The most terrifying thing is not getting burned, but walking back into the fire, again, after you have been burned.  Only this time, it's not up to how diligently I work on my rehabilitation.  It's not up to how compliant I am with my meds. It's not up to how hard I pray and beg for a certain outcome.  It's just taking a shot at something my husband and I have dreamed of, prayed for, and tried...God knows we've tried.

Peace, Love, and Buttercups,
MK

Monday, February 3, 2014

Something New Is Born


Well, at face value, this seems like another empty promise to an infertile.  And to some, it's one of the many reasons we recoil from churches that celebrate life, births, and throw every family-friendly pot-luck event in your face week after week.

I, on the other hand, don't see things quite so literally.  (I'm an Episcopalian after all.)  I've been pained, agonized, broken, yet I'm not who I was in 2010.  I'm the something new.

It takes a while...and I don't think you can rush the process, you simply have to go through it.  I'm happier because I've accepted childlessness as my default.  It's not necessarily what I want, but tough cookies.  I didn't want all those sweaters my grandmother knitted for me, either.  And guess what?  I wore them to school, anyway!

There comes a point in which you just have to accept the way things are.  Much like a victim of a crime cannot depend on the sentence of their perpetrator for their own healing, I cannot depend on having a child to make me better, happier, or content.

This is not to say I'm not unencumbered with moments of grief here or there, but they are simply moments that I accept and don't try to fight off.  I just know that all-in-all, I can exist happily with or without a child.  This person is someone I thought I was incapable of being in 2010.

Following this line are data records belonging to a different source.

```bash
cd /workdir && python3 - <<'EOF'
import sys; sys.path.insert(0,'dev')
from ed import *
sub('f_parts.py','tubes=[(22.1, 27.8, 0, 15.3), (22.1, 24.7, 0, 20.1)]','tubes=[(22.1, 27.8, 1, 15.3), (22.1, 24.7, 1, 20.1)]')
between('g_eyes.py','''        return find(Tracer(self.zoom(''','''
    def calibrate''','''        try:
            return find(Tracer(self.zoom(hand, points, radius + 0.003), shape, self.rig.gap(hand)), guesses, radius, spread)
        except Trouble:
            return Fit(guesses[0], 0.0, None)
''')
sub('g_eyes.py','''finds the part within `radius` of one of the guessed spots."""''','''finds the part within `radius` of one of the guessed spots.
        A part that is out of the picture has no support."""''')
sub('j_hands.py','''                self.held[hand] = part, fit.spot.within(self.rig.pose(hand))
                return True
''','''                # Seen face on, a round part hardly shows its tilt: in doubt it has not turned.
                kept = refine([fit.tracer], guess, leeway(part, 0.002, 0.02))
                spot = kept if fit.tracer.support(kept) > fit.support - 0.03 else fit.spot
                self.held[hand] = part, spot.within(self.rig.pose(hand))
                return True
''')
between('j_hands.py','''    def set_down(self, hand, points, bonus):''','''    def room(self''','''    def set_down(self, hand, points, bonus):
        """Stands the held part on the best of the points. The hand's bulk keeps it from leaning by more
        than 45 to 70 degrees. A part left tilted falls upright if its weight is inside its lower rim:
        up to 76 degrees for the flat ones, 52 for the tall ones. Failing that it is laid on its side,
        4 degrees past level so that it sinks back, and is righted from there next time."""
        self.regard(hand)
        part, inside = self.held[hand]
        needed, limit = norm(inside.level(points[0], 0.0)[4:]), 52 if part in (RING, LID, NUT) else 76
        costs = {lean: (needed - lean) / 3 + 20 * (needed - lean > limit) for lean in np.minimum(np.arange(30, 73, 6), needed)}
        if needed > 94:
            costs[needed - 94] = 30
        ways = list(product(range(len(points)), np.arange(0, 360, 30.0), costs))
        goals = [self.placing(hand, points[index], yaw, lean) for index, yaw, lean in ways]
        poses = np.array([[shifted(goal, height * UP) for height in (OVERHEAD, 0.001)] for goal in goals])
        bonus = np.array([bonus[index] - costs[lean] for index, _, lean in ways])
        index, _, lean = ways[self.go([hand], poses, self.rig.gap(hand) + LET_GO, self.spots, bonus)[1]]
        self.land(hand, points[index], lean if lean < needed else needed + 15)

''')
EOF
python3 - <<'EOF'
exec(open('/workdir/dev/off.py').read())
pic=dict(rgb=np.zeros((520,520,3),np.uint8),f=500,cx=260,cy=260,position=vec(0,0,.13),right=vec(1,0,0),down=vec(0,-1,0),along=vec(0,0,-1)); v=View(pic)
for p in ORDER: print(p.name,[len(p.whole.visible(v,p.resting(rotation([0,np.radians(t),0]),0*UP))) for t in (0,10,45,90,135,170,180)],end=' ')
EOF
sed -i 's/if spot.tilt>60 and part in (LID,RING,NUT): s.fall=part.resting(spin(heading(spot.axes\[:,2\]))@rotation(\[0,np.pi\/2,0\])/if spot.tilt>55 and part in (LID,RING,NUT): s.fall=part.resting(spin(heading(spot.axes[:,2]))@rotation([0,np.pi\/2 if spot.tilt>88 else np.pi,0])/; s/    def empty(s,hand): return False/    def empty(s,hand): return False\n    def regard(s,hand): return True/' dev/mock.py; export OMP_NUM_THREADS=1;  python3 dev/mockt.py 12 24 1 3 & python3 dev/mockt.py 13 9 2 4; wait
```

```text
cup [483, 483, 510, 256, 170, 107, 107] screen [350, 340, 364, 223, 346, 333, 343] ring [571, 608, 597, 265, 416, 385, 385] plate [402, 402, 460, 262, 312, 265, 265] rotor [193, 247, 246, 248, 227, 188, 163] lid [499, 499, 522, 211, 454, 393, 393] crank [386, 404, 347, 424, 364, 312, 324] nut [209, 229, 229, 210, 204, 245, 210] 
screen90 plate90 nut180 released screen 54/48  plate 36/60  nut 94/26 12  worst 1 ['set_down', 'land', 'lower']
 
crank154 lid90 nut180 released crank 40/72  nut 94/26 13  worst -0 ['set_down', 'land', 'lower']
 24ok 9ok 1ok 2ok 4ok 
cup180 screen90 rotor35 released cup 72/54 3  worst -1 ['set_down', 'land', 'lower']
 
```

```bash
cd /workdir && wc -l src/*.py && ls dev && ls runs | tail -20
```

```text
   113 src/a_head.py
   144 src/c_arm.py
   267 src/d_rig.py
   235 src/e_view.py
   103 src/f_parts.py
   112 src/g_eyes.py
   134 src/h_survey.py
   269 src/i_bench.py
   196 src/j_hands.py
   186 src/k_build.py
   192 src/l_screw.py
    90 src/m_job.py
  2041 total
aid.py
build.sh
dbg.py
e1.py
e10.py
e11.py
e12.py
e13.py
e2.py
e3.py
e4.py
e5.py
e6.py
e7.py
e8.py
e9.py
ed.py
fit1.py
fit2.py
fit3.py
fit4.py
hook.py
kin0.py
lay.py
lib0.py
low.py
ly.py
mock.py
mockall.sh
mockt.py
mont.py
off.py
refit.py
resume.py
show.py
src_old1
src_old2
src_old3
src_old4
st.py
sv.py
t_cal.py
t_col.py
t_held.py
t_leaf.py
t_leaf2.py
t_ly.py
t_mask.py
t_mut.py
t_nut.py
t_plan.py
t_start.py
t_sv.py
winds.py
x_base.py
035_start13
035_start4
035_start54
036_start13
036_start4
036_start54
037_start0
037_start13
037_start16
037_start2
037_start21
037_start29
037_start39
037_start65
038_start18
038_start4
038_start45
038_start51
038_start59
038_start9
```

Patience, while still not one of my finer, purer qualities, in other aspects of my life, I have embraced in this matter.  I may be the oldest mother in my future child's kindergarten class, or I may never be a mother at all.  Either way, I'll find a way to be happy, to enjoy life, and to continue to accept the blessings (especially, kittens, golden doodles, and/or margaritas) thrown my way.